I bought a 1981 Ford Ranger F-100 series pickup, used. It had a lot of miles, and it was reconditioned. They told me that Ford no longer made the machine used to tune it up, that I would have to do it manually. That was O.K. with me. I was getting used to changing my own oil, and doing minor maintenance on my own cars. Nice color. Faun, they called it. It was not an easy color to maintain, I later found out -- I never had an adequate garage, and the Idaho winters gradually changed the color to a muted brown, similar to the color that the garbage company painted all their dumpsters, parked in front of every construction site. After I had the truck for a month Molly drove it to her job at a thrift store, and put a ding in it. I didn't care. I was planning to do a lot of things that would really give it a lot of character. I met a fellow who had a pickup outfitted with a giant suspension system and oversized wheels, who was a lead carpenter at a building project near mine. I asked him, if he used the wheels as part of an emergency preparedness group, such as for a flood, or other disaster. He said no, he just liked it that way, and made some symbolic analogy about high and low people that I didn't really understand. About a year after that, I was driving through Ketchum, and there was an accident. The man let his girlfriend drive the truck, and she knocked one of the wheels off in a collision in the intersection. A woman can't learn to drive a pickup. They all ask to drive their boyfriend's truck, just to put their mark on it.

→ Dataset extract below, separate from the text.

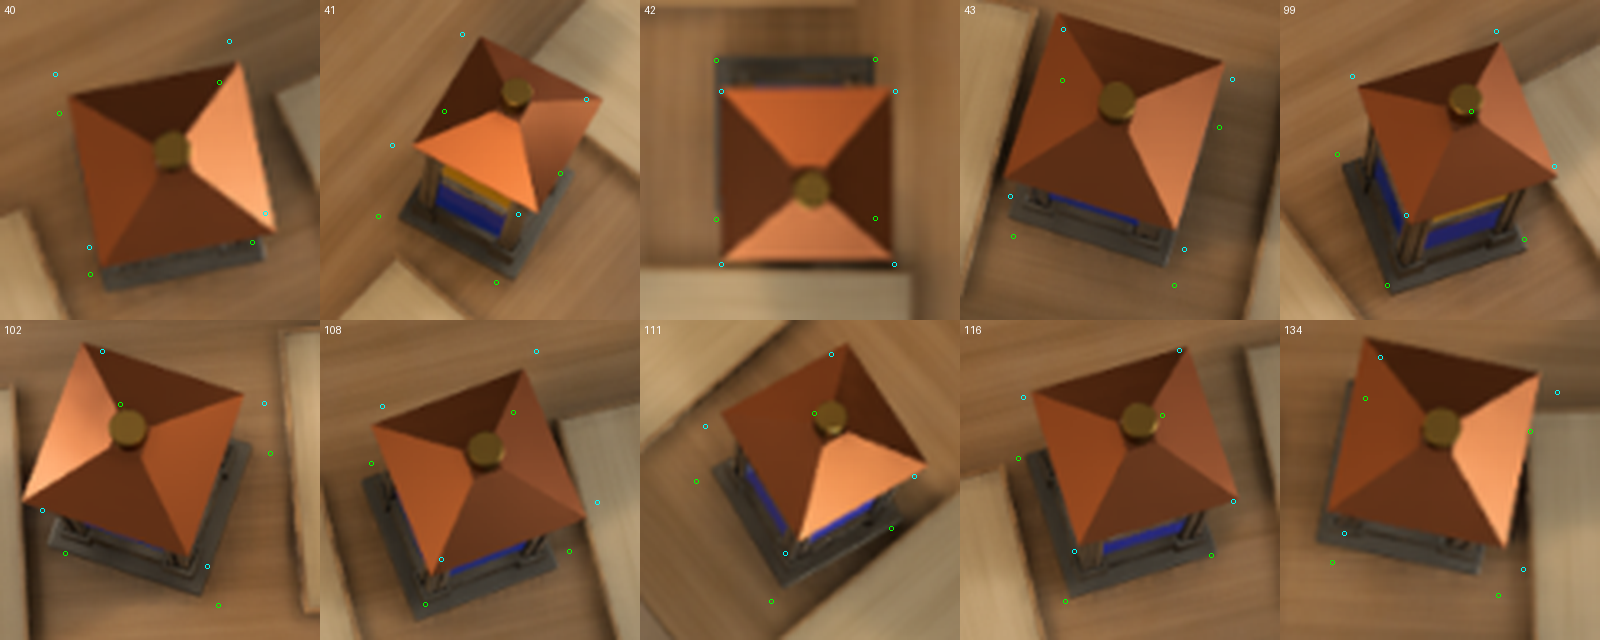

Of all my experiences in Idaho, gathering firewood was often some of the more pleasant that I can remember. I would drive far off the beaten path, searching for standing dead timber. If the wood was on the ground, it would be excessively oxidized, and wouldn't burn long enough. I found a place that wasn't near the road, but it was on a hillside, and I could drag the logs down. I just had to push them over: the roots were rotten. I cut them into eight-foot sections, notched them, according to the rules on the permit, and took them back to my house to cut it all up. I didn't like using the chainsaw that much up in the mountains. To me, it seemed out of place with crisp Fall weather, the beautiful vistas, and the pheasants and other wildlife running about. I would pile the logs high and tie them all down with an elegant trucker's knot that I learned working at the lumberyard. Once, I drove up a narrow logging road, which grew increasingly steeper. I was looking for a place to turn around, when the road finally became too dangerous to proceed. I started backing the truck downhill, but the tires slipped on the loose gravel, and the bed of the pickup pressed into the hillside. I couldn't get the truck back on the road. I was many miles away from anybody that could help. Finally, I remembered that I had a deer hoist. I don't know why I bought it. I didn't have a gun. But it had lots of wheels on it, though the rope was very thin. I hooked this device to a tree, and was able to pull the pickup back on the road, even though the gravitational force holding the pickup in the ditch was enormous. All this while sitting in the drivers seat, steering, and putting on the emergency brake at just the right time. Soon after that, I discovered that I didn't have to work so hard, just to gather wood. I started gathering aspen, which nobody wanted because it was on the ground. But aspen is a water-based wood, and has to weather several years before you can burn it. It could be found everywhere, and very close to my house. It wasn't quite as nice as pine, but I got to like the smell of aspen burning in the woodstove.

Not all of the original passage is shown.